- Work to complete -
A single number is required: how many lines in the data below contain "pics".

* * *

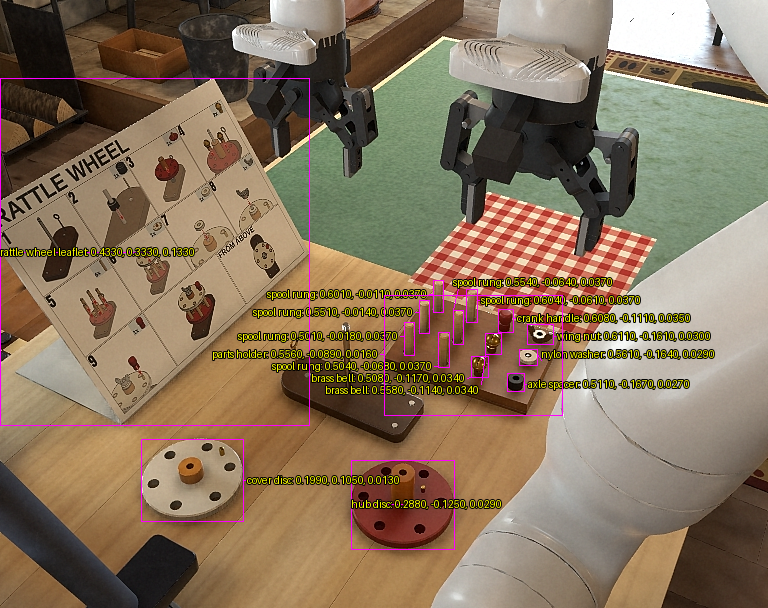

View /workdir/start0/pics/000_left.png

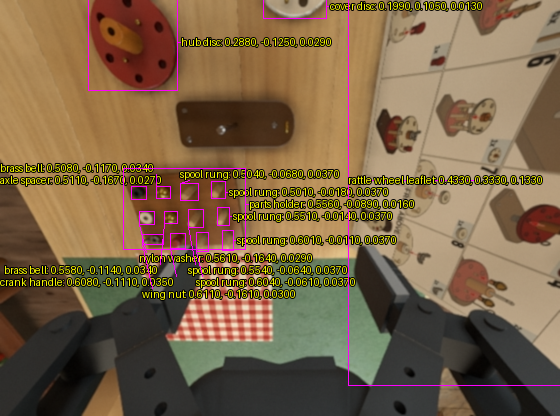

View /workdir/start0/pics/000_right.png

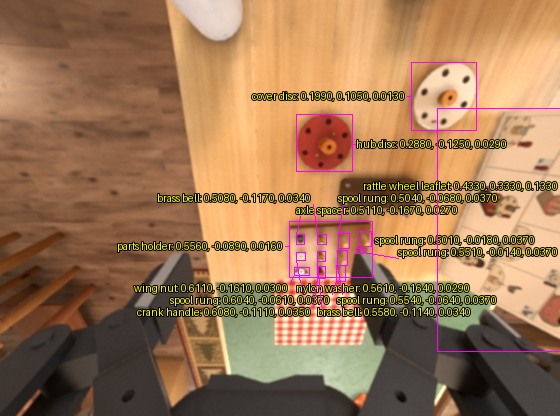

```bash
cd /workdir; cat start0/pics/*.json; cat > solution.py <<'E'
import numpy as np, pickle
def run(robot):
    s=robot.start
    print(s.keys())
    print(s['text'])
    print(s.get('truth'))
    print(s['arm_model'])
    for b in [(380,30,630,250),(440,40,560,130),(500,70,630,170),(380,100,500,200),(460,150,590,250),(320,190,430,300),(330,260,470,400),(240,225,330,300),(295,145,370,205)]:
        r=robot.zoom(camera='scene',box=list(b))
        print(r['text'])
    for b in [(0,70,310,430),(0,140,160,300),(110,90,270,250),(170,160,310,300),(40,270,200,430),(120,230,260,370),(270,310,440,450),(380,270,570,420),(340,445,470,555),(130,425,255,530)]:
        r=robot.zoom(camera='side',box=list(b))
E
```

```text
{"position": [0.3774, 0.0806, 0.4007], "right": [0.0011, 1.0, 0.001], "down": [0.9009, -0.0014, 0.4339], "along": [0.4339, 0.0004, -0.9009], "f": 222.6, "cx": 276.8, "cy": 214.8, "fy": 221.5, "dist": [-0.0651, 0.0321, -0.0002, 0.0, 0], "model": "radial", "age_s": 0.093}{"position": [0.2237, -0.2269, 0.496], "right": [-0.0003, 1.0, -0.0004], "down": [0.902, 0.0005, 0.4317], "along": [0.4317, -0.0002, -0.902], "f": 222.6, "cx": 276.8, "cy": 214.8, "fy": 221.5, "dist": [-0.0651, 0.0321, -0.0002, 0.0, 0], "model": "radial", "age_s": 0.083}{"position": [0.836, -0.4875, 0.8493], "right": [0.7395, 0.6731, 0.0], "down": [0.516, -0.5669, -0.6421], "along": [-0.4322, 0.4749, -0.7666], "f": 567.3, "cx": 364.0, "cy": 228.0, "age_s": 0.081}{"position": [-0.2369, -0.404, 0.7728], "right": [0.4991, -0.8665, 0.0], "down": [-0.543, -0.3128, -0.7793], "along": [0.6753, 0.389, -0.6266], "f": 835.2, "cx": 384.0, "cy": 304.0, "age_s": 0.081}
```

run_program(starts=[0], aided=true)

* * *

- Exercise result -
3